A final reflection on Ferguson as a historian. He is overimpressed by economics. Many historians feel that history is in some way inferior to the more exact sciences; the thought that he can “do” economics gives the historian an expanding sense of mastery. I know the feeling, because I’ve lived through it myself. Economics, especially in its mathematicized form, purveys a peculiar vision of society. Society to the mathematicians is a market imperfection. Among other imperfections, the idea is that allocation of resources is not as efficient and information for making choices is not as complete as they should be.

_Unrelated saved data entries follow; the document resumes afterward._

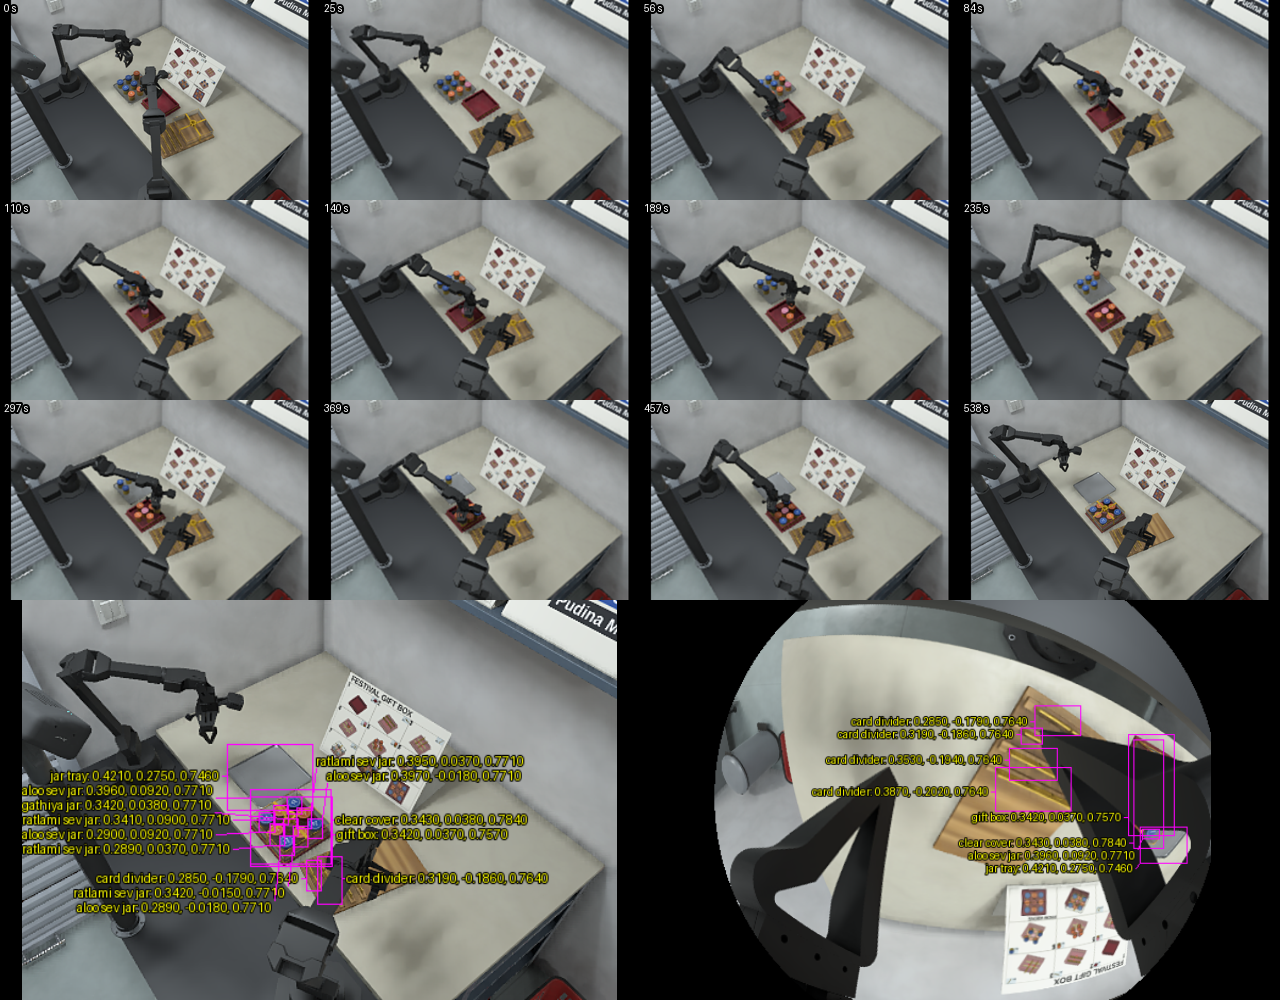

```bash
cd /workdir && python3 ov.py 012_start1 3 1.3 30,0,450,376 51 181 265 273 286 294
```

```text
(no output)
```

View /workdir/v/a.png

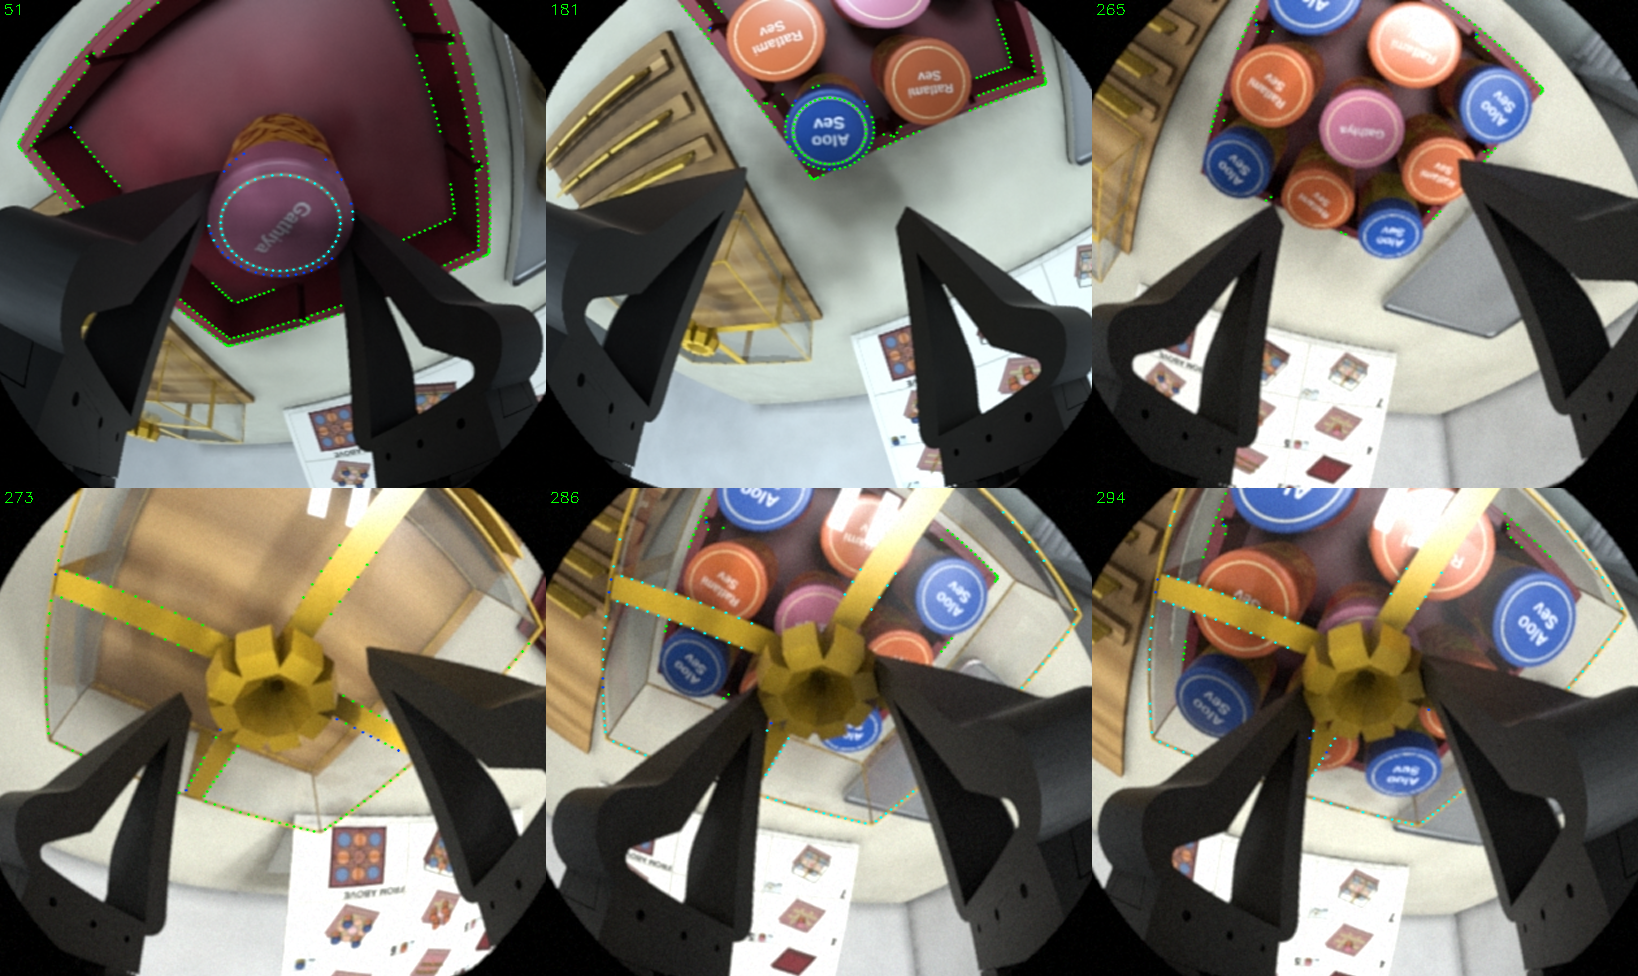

This delusive, but powerful, idea suggests that behind the imperfection lies perfection, a world in which the future will be perfectly known and therefore hold no surprises. Mathematics is the inheritor of the platonic ideal; and mathematically driven financial innovation is its handmaiden. At one time philosophers projected their utopias, and the early economists followed suit. Keynes was perhaps the last one who indulged in utopia building. In his essay “Economic Possibilities for Our Grandchildren” (1930), he looked forward to a time when the economic problem was solved and an age of abundance and leisure had arrived in which people would cultivate the arts of life.


Ferguson realizes that mainstream economics is flawed, but then veers away to what I think is the dead end of “behavioral economics” and false analogies between financial evolution and Darwinian natural selection. Behavioral economics claims that we are “wired” to behave “irrationally”; theories purporting to derive from Darwinism claim that finance follows the law of the “survival of the fittest,” whereby firms fitted to their environment flourish and weaker ones go to the wall?a process that inevitably involves “creative destruction.” These attempts to explain the rise of money in terms of natural processes strike me as being both morally and philosophically naive.